Where consumers can shop for designer finds
While consumers looking for designer apparel on a budget might bemoan the loss of Century 21 and some of its brethren, there is still a plethora of options in the space.
For the super high-end luxury options, there’s MadaLuxe Vault, as well as the online operators Yoox and the Net-a-Porter operation The Outnet. There’s also United Apparel Liquidators, which has both stores and an online site where sales rival some of those at Century 21.
And, of course, there’s also Nordstrom Rack, Saks Off 5th, Haute Look and 6PM, not to mention the one or two Last Call stores left that Neiman Marcus will use as clearance centers.
What’s next for off-price
Some believe that the off-price sector could be challenged for a few more quarters until the retail sector can bring inventory back to a level that aligns with demand. And brands under the corporate umbrellas belonging to PVH Corp., VF Corp. and G-III Apparel Group will likely fare better as they are already working with the bigger, national chains like TJX.
But one problem all off-pricers face is e-commerce.
“Most off-price retailers did not invest heavily in their e-commerce and relied too much on their brick-and-mortar. Therefore, most of these companies will suffer not unlike Century 21,” said Shelly Socol, co-founder of One Rockwell (1R), a fashion and lifestyle e-commerce agency. “In all honesty, the disparity between companies that saw the future of e-commerce and took it seriously and prioritized it well before Covid will survive, and those that did not will most likely not make it. Unfortunately, there are not that many off-price retailers that made that investment when they needed to.”

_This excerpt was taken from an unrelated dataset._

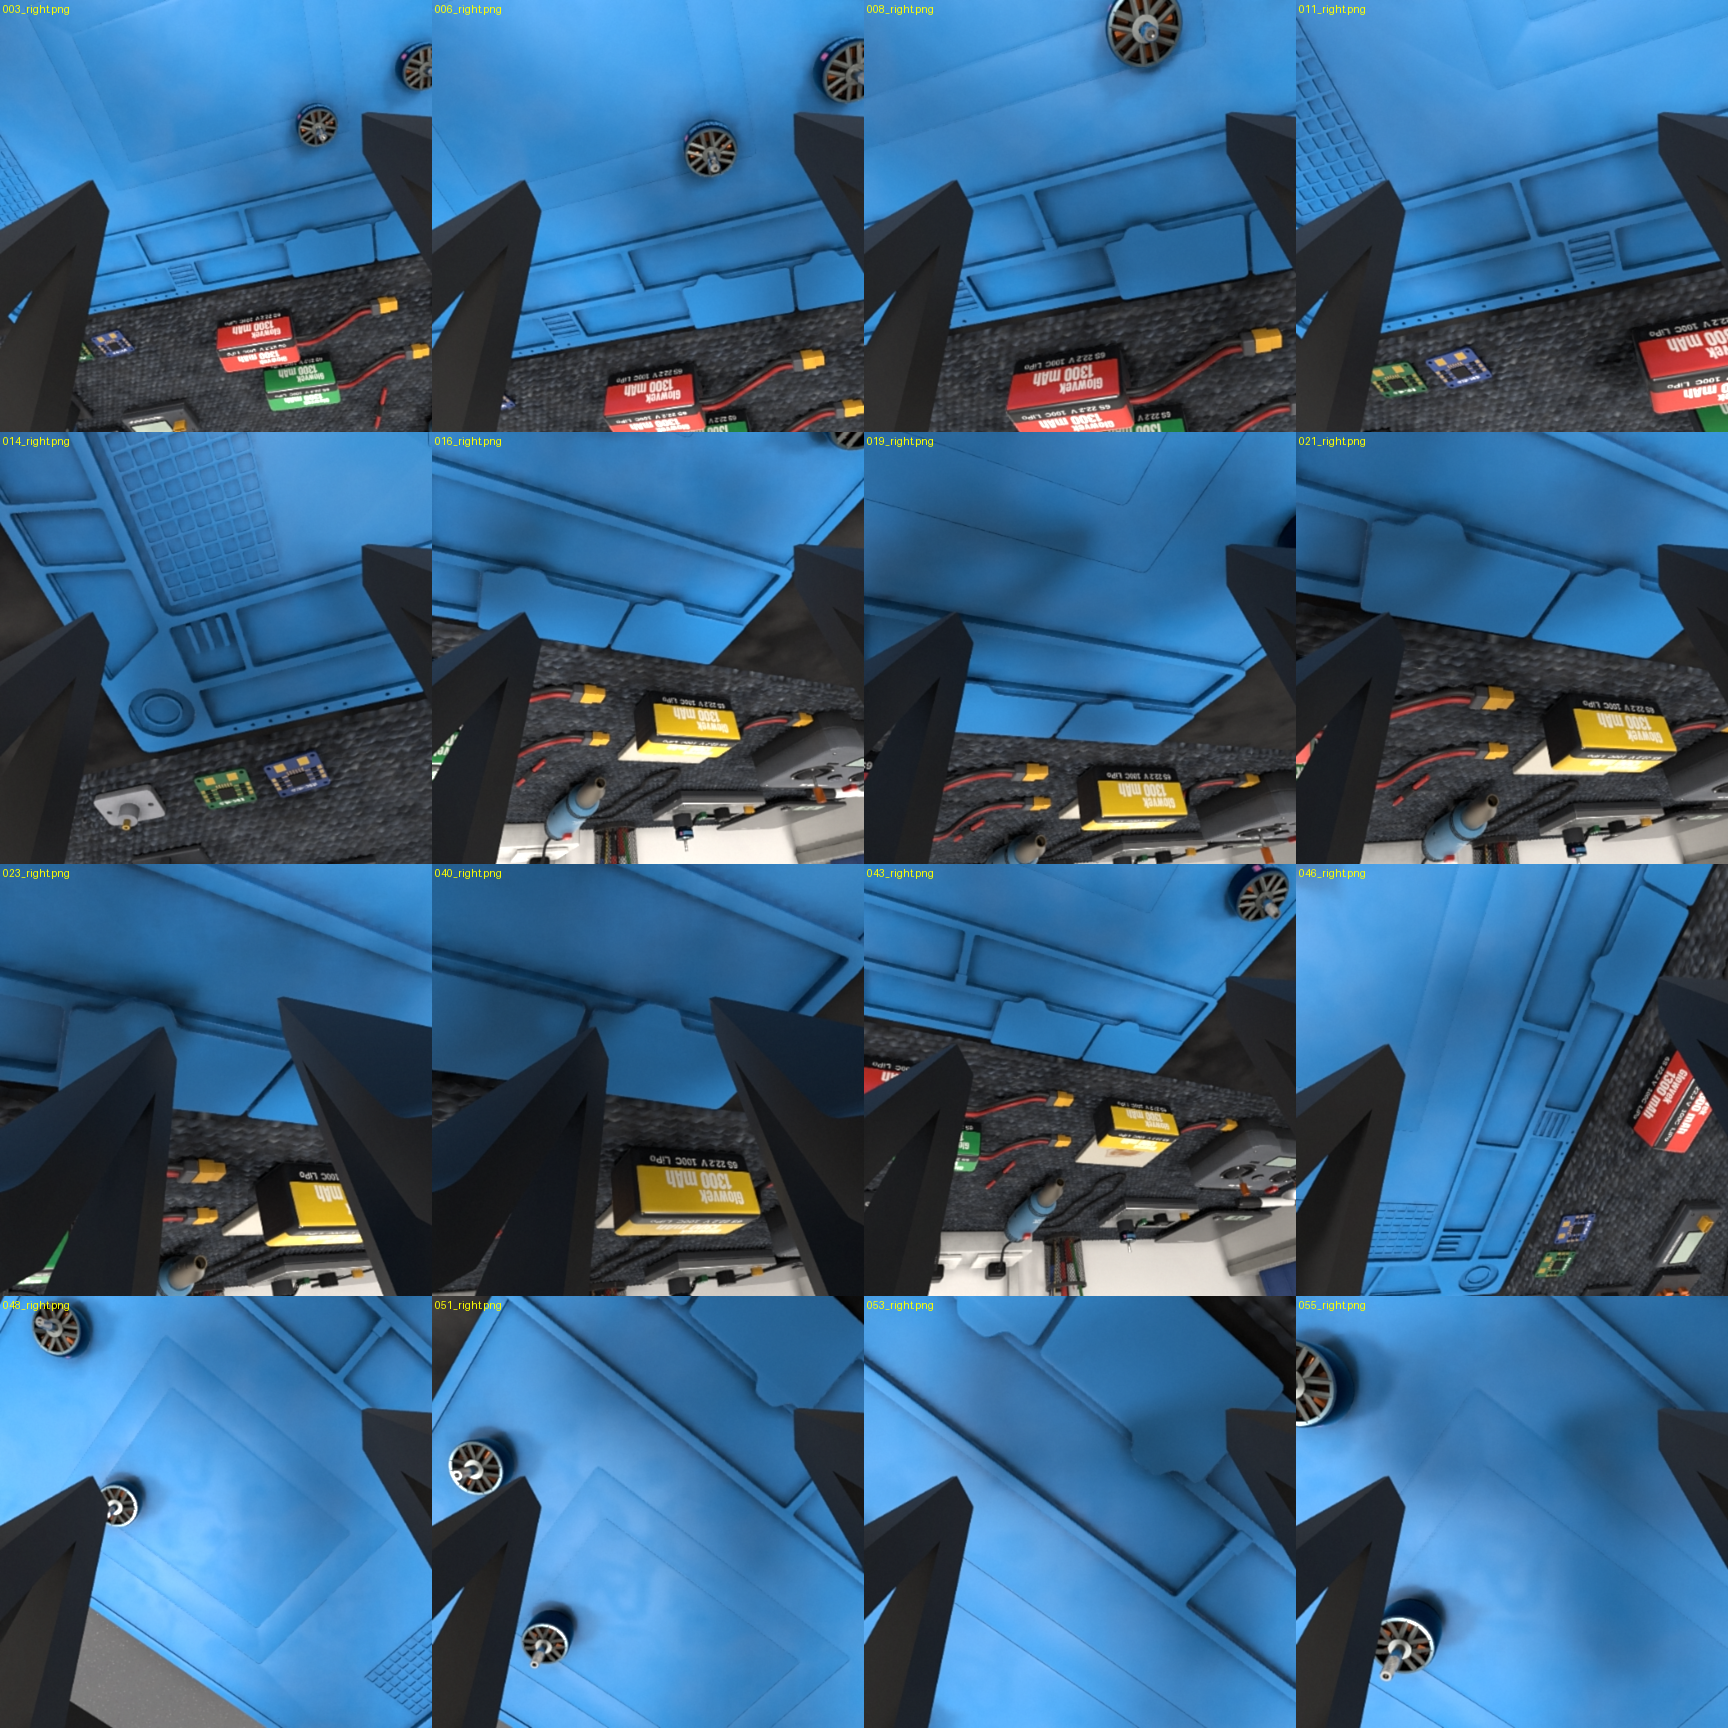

For now, she expects most excess goods still in inventory either will be sold out of the country or will see some steep discounting on the retail front.
“I think that distribution for retail goods is more challenging, especially for off-price retail, given a combination of retail bankruptcies and diminished foot traffic to stores that are still open,” said Jonathan Treiber, co-founder of RevTrax, an offer management platform that uses data to make “Smart Offers” created for each customer. He believes that the lack of a “robust e-commerce business for TJX has definitely hurt their business, while many other full-line retailers have seen e-commerce growth in the triple digits.”
But it was the “brick-and-mortar business model [that] allowed [Century 21] to succeed by providing the optimal treasure hunting experience, something that has proven elusive in the e-commerce domain,” Treiber added.
And perhaps that’s why Burlington Stores in March said it was shutting down its online platform, an operation that accounted for only 0.5 percent of its revenues.